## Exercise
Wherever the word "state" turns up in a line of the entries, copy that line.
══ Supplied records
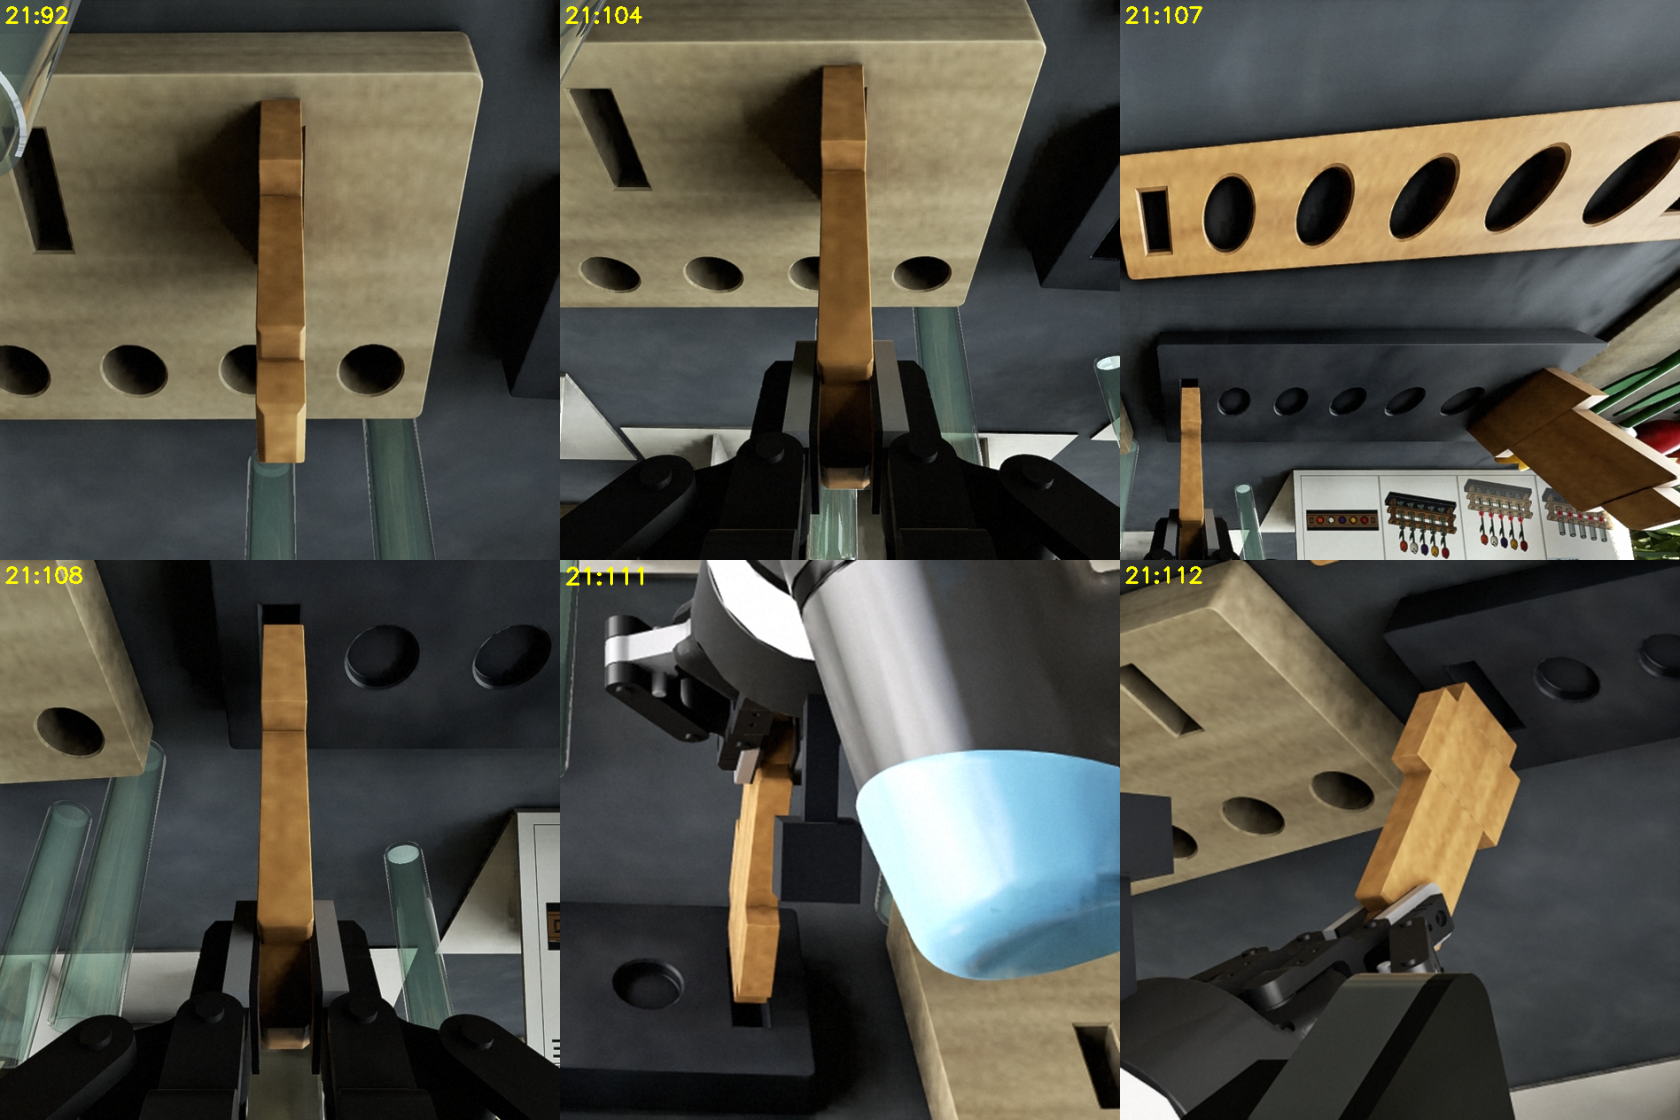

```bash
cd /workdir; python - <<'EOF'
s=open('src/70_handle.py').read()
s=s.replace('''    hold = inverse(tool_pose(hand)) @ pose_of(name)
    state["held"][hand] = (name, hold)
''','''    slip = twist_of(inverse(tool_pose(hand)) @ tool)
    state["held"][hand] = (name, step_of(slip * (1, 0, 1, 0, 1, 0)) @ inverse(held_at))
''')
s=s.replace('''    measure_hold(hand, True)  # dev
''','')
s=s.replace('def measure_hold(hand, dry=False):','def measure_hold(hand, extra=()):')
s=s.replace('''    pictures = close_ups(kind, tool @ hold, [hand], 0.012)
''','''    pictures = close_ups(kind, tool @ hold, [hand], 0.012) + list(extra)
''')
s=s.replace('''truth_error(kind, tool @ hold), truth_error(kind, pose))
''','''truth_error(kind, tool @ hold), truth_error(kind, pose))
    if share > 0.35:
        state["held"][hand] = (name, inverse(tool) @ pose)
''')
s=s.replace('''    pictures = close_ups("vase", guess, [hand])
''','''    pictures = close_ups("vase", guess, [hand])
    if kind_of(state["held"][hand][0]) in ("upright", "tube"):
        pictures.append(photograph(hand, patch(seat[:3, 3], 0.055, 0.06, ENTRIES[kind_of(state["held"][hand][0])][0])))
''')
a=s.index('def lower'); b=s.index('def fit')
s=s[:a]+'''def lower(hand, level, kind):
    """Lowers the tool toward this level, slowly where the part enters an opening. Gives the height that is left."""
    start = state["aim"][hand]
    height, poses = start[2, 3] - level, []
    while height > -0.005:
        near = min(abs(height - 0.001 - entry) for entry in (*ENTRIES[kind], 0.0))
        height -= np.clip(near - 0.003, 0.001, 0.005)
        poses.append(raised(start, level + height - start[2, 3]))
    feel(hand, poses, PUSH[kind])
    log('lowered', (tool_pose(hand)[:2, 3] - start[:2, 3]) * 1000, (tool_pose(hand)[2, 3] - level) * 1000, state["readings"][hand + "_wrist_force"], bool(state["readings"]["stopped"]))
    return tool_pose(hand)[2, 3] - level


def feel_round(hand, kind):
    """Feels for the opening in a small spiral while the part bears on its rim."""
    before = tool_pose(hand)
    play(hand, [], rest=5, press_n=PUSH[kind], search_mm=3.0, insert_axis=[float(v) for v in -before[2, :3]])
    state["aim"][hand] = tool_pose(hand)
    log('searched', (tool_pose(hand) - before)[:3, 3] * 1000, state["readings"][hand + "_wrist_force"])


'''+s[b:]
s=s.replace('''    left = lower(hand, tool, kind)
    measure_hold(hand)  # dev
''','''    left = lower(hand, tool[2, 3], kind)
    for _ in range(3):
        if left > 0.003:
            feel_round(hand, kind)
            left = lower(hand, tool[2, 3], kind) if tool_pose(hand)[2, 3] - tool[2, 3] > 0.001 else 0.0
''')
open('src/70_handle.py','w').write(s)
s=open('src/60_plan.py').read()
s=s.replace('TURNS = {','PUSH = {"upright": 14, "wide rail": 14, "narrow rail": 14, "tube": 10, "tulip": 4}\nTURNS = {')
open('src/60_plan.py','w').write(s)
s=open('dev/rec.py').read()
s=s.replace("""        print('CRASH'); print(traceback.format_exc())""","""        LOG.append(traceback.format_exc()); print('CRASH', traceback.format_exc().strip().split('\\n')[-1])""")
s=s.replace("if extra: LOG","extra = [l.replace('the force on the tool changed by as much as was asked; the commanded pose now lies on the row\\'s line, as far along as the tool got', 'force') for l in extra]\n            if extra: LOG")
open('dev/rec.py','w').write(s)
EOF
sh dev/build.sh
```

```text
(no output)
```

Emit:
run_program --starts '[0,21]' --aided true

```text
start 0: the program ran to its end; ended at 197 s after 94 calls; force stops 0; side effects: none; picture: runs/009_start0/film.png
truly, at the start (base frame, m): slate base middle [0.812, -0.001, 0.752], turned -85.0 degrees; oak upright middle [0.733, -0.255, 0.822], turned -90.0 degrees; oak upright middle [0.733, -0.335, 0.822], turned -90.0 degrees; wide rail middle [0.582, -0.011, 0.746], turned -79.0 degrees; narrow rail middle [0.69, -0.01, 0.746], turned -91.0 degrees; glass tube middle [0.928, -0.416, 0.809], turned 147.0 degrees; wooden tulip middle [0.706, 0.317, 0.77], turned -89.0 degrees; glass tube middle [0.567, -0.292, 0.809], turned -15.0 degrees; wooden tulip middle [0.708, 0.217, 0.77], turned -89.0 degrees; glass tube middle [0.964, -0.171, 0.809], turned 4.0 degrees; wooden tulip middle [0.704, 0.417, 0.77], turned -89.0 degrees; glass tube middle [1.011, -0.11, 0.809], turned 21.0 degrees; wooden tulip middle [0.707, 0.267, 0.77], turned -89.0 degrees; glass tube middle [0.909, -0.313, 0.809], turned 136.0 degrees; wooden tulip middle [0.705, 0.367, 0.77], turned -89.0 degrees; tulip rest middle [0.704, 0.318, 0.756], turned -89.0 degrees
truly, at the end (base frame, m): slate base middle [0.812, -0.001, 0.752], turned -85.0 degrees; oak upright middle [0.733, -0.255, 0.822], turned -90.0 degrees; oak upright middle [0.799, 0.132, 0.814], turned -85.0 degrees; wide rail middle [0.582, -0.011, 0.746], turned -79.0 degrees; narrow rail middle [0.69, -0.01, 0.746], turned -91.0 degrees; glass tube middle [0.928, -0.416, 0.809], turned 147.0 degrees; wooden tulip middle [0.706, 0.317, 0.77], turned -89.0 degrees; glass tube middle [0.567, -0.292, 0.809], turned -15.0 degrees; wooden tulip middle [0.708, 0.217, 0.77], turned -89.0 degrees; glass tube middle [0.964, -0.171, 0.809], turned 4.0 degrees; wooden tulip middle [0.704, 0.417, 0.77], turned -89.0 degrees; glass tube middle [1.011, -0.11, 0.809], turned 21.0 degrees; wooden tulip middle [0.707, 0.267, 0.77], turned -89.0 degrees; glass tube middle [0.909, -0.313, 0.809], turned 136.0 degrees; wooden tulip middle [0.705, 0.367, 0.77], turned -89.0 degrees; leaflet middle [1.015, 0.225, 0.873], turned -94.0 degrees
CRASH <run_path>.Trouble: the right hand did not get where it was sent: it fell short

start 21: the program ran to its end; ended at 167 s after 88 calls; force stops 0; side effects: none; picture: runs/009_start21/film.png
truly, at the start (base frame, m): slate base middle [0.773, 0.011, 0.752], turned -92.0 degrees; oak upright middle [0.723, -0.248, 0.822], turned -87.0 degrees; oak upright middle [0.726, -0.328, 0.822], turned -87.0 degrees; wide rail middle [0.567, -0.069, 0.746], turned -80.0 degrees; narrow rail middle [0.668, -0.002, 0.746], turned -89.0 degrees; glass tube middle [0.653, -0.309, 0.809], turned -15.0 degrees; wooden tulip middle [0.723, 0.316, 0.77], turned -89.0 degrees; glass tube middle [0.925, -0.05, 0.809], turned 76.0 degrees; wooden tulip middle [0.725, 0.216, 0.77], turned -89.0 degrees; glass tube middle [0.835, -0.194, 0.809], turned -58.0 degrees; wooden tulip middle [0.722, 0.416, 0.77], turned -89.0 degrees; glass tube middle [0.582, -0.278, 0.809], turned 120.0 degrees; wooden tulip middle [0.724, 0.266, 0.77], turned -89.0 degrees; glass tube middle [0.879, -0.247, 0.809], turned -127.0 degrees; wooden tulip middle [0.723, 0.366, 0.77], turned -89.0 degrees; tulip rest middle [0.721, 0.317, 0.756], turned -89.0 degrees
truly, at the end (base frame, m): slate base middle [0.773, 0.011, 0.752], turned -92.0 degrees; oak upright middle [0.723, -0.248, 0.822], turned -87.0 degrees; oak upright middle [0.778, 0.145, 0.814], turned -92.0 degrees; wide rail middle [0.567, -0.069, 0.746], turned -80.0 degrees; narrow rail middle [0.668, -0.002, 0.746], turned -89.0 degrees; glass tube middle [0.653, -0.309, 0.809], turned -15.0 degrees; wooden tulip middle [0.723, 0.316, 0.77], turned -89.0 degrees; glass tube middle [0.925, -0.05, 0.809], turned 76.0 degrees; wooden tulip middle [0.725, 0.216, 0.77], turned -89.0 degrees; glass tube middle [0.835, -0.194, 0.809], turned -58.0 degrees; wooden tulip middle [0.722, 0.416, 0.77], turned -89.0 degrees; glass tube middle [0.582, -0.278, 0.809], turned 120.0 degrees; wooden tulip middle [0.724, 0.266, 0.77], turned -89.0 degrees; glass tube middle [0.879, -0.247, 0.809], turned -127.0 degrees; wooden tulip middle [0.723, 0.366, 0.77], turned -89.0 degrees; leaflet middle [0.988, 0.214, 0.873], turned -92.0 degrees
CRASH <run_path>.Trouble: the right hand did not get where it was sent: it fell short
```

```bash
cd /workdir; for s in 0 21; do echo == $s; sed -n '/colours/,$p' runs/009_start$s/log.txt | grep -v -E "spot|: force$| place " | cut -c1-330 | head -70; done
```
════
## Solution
    state["held"][hand] = (name, hold)
    state["held"][hand] = (name, step_of(slip * (1, 0, 1, 0, 1, 0)) @ inverse(held_at))
        state["held"][hand] = (name, inverse(tool) @ pose)
    if kind_of(state["held"][hand][0]) in ("upright", "tube"):
        pictures.append(photograph(hand, patch(seat[:3, 3], 0.055, 0.06, ENTRIES[kind_of(state["held"][hand][0])][0])))
    start = state["aim"][hand]
    log('lowered', (tool_pose(hand)[:2, 3] - start[:2, 3]) * 1000, (tool_pose(hand)[2, 3] - level) * 1000, state["readings"][hand + "_wrist_force"], bool(state["readings"]["stopped"]))
    state["aim"][hand] = tool_pose(hand)
    log('searched', (tool_pose(hand) - before)[:3, 3] * 1000, state["readings"][hand + "_wrist_force"])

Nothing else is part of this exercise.